Budgets are usually ideological documents, used more for elections in recent years than for actual legislating. This week, both the House Republicans and Senate Democrats are expected to introduce budgets. While neither is expected to pass the other chamber and both present inherent risks to their own parties, this year, they may actually matter.
Senate Democrats, led by Budget Committee Chairwoman Patty Murray, this week will unveil their first budget in four years. There are a lot of reasons why Senate Dems have eschewed their constitutional duty: fears that Republicans will use reconciliation — a budget process that requires only a 51-vote threshold — to strip Obamacare or the financial-reregulation bill, or use amendments to embarrass Democrats on any number of issues. But perhaps the biggest reason was to protect vulnerable Democrats through two tough electoral cycles where Dems risked losing the Senate.
In 2014, Democrats still face an uphill battle: 21 Democratic seats are up, seven of them in states won by Mitt Romney in 2012. Murray, who last cycle headed up the Democratic Senatorial Campaign Committee, which is responsible for electing Democrats to the Senate, is hyperaware of the dangers of forcing her colleagues to support an ideological document too far to the left. To that end, she’s endeavored to craft a moderate budget plan that envisions $1 trillion in new savings in addition to $1 trillion in new revenue over the next decade. The problem is: it fails to balance the budget even in the longest projections decades down the road, opening up Democrats to criticism that they aren’t serious about tackling deficits. And $1 trillion in revenue is a tough vote for any of those red-state Democrats.
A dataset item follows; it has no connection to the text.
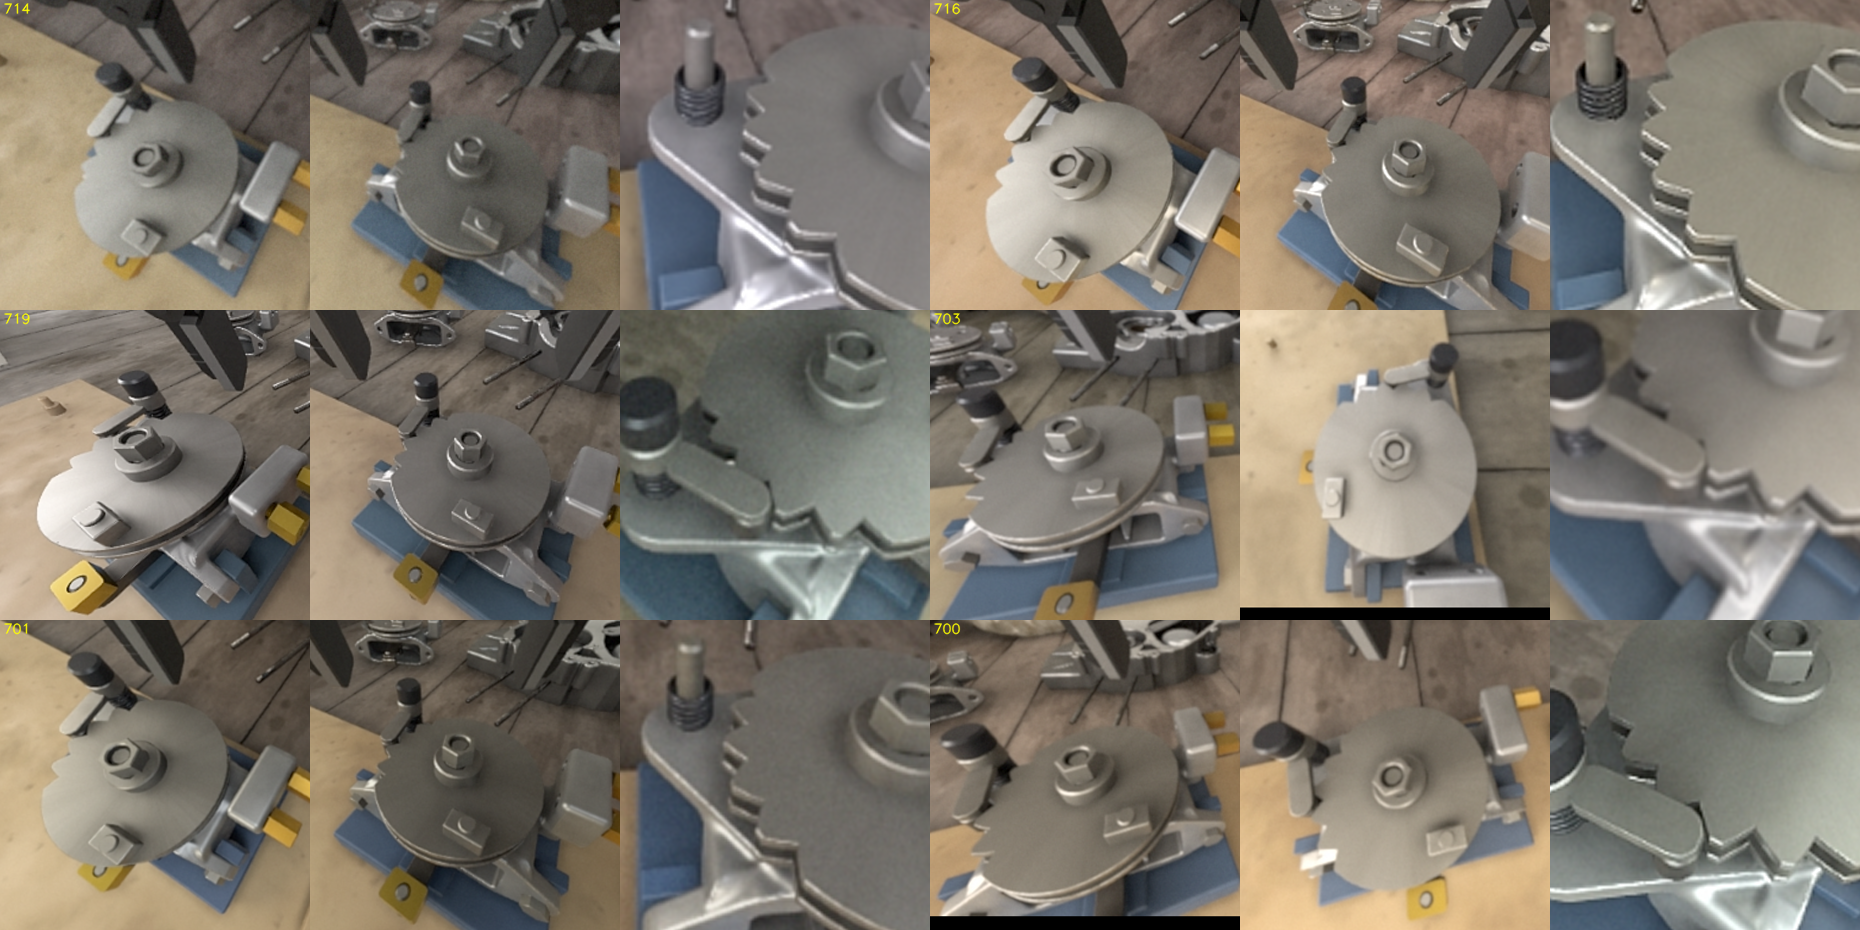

In a dig at Murray, one of the first things House Budget Chairman Paul Ryan did on Tuesday at the rollout of his budget was to invite President Obama and the Democrats to join Republicans in “balancing the budget.” Ryan’s plan does so in a drastic manner, slicing $4.6 trillion in spending over the next decade by, among other things, eliminating Obamacare and turning Medicare into a voucher system. The new budget doesn’t differ much from previous budgets Ryan has produced for the past six years, and so far Republicans haven’t paid a price at the polls for voting annually to do away with one of the most popular government programs, Medicare. But that risk remains, especially as surveys increasingly show public support to solve budget shortfalls using a mix of savings and revenue, as suggested by Democrats.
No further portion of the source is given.